Wednesday, March 13, 2013




O.K., O.K., I can’t hold it in any longer.  I’ve got to rant... just a little... and not about religion.  We’ve got a new Pope (finally one from “the Americas”) who will surely shine new light on religious life in the Twenty-first Century. I’m not kidding. I’ve always liked St. Francis of Assisi, so Cardinal Jorge Mario Bergoglio having chosen the name Francis gives me hope.  

So it’s politics, not religion...  I decided to find out a little more about Paul Ryan than I had bothered to learn before today... mainly because I wasn’t interested in knowing more about him... and after his and his running mate’s loss in the 2012 presidential race, I had hoped not to have any reason to know more about him.  No such luck.  When he trotted out his new budget, which looked pretty much like the one he worked up last fall, I began to see him as a slow learner. What makes him think Americans are dimwitted enough to think his new budget represents a fresh approach? Maybe it’s the company he keeps.  

Paul Ryan has been a member of the House of Representatives since 1998.  Before 1998 he was first legislative aid to Representative Bob Kastnen... then to Sam Brownback, and finally to Jack Kemp, after which he did a stint as a speech writer before running for congress in his home state of Wisconsin.  Paul is one of four children born into a middle class Roman Catholic family in Janesville, Wisconsin...  a family, which by the way, has benefited from the Social Security program, which also by the way, Representative Ryan has continually lobbied to weaken since he has been a congressman. Apparently, since he was a teenager receiving a Social Security check every month, his thinking has changed so he now considers social security a first step toward socialism which he declares is bad. When his father died of a heart attack when Paul was 16, he received Social Security survivors benefits until his 18th birthday.  He acknowledges that those benefits helped him pay for college.  Having worked the grill for a time at McDonalds when he was in high school drawing Social Security, Ryan knows something about earning minimum wage. He must surely have worked alongside some people who had to live on a McDonalds salary without additional support from Social Security or from a middle class family with considerable means. Let me be quick to say that I’m not faulting Paul Ryan for being Catholic, for having “been on Social Security,” for having worked for minimum wage, nor for his having earned his income from a government job since he got out of college.  I don’t find anything wrong with any of his published history. What surprises me is that he apparently hasn’t learned much about what life is like for the 48 million people in the United States who live below the poverty level.  
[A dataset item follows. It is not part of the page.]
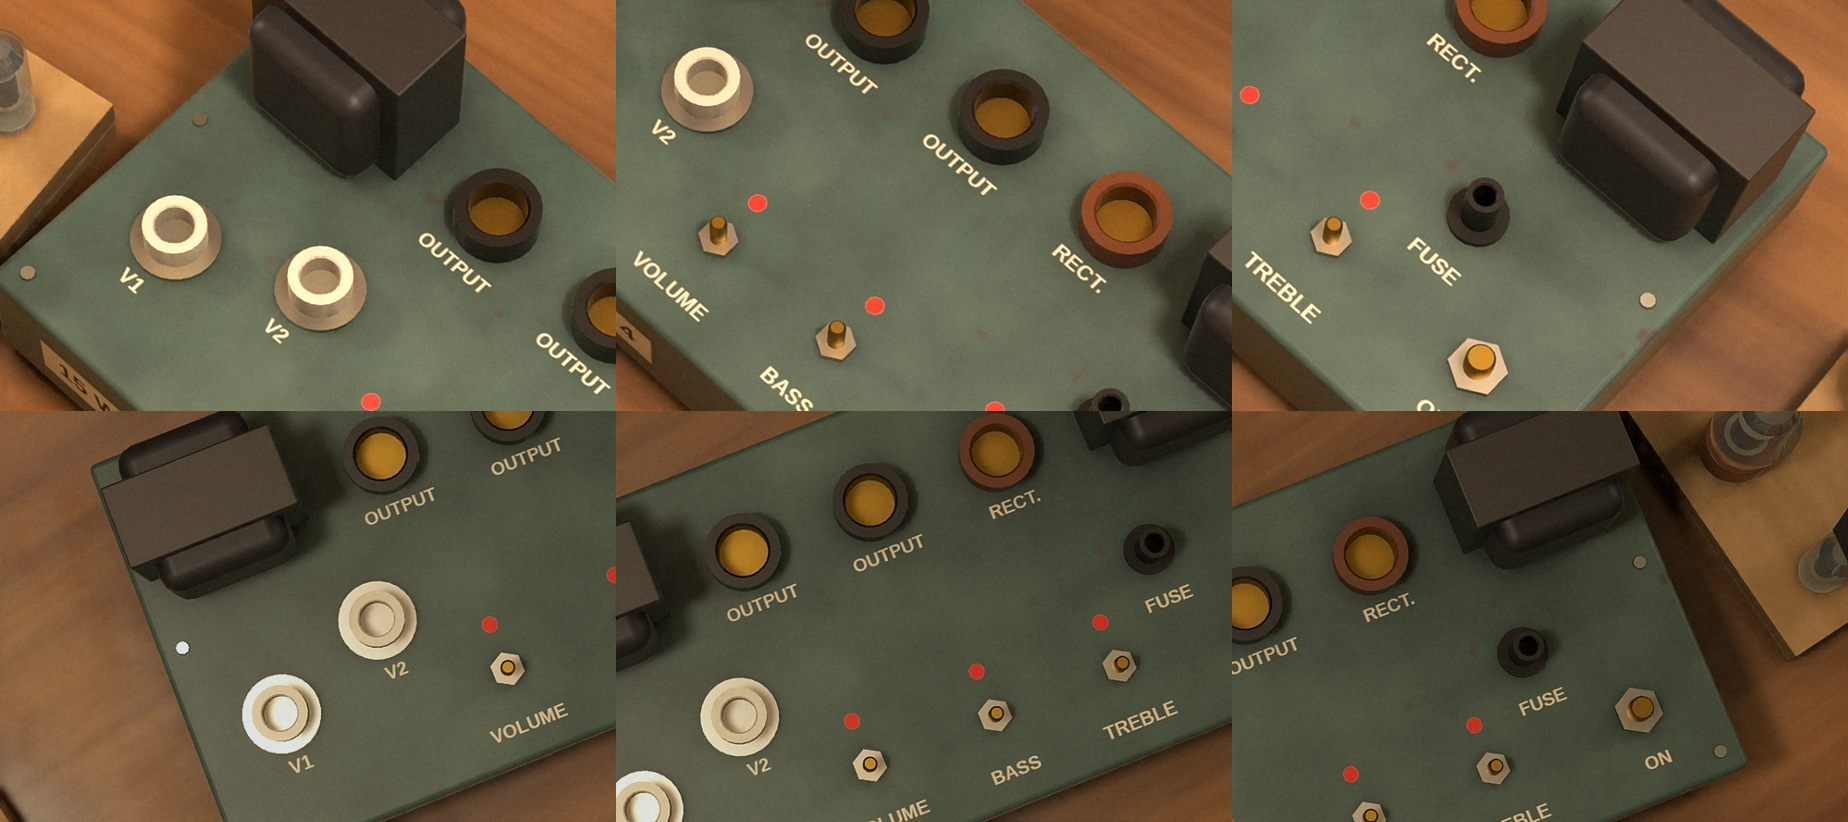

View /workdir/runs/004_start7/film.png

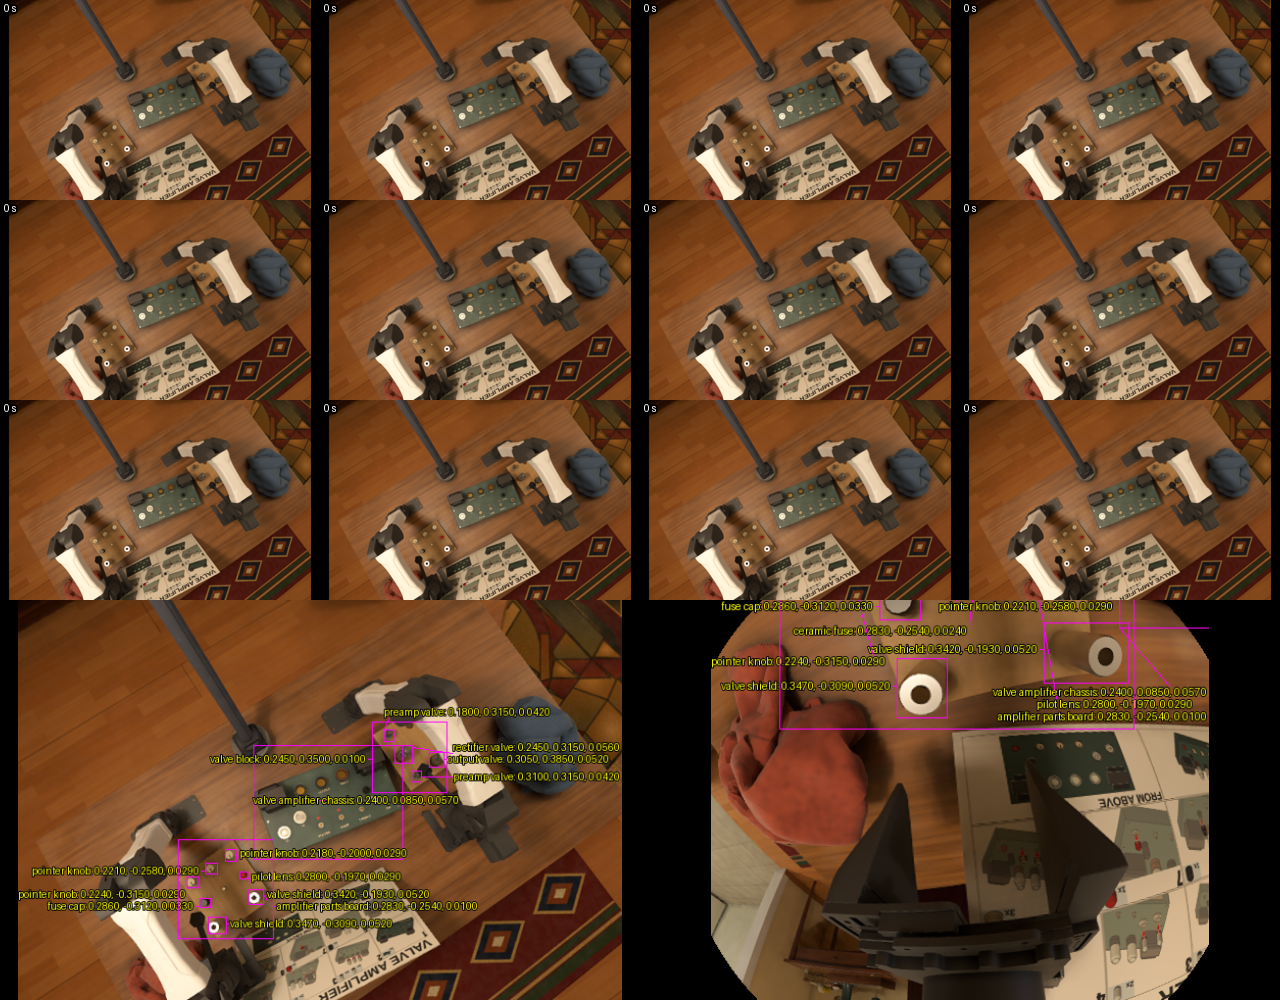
Paul Ryan talks a lot about government, about how the cost of government is too high and about how he wants to shrink government by shifting responsibility to the private sector for ensuring continuation of the culture he has enjoyed and wants his children to inherit. He says shrinking government is now his primary goal... since he and the majority leader of the Senate have had to give up the goal of denying President Obama a second term in office. He clearly wants to keep his job in the government which has paid his salary and provided generous benefits for most of his adult life.  Am I missing something here?  

I admit to being a soft touch... for being easily persuaded that there are billions of people sharing the planet with me who aren’t as fortunate as I am, mostly through no fault of their own, and that millions of them share citizenship with me in the wonderful America where I live.  Trot out pictures of children who look hungry and ill clothed, and I’m ready to support programs designed to get food to them and to make it possible for them to have the kinds of clothes that I was fortunate enough to be able to provide for my children. Those pictures in magazines and on the Internet of children cruelly deformed from birth get me reaching for my wallet every time.  Thank you, Marlo Thomas and St. Jude and Father Joe and Doctors without Borders!  But those people and those organizations can’t meet the huge need without good, responsible, compassionate government. For my argument it’s not necessary to trot out economic statistics that are published regularly in every city and town in America.  Because they go to them regularly for money to run for reelection, it’s surely no secret to the people in Congress that we have in our country more unimaginably wealthy citizens than we’ve ever had before this time.  I guess it’s harder for candidates for reelection to see that we also have more of our citizens struggling under the burden of abject poverty than at any time since the Great Depression. 

I was going to launch into several more paragraphs about how I’m not persuaded by pictures of doe-eyed Mr. Ryan, head slightly tilted as if pleading for approval, with or without his shirt on, that he has tried hard enough to work in bipartisan relationship with representatives from both parties to come up with a reasonable, realistic budget... but I acknowledge that would be going to far. I don’t think it’s inappropriate, however, to say “God Bless America” which Is what politicians almost always say after speaking their mind...  GOD BLESS AMERICA!






3 comments:

Anonymous said...

I once painted one of your red, black and white paint spills (I think it was red paint spilled near the white lines on a black street) and it was accepted into the WCSociety show that month. My only abstract...or at least that's what it looked like. No one knew it was actually representational.
Suzanne

Unknown said...

And to think Mr Ryan was possibly going to be 2nd in command of this country of ours. Thank the lord that didn't happen.

Rajesh said...

Leaving Ryan to you folks, let me talk about the photograph. The splatter looks oddly like a peacock! I loved it.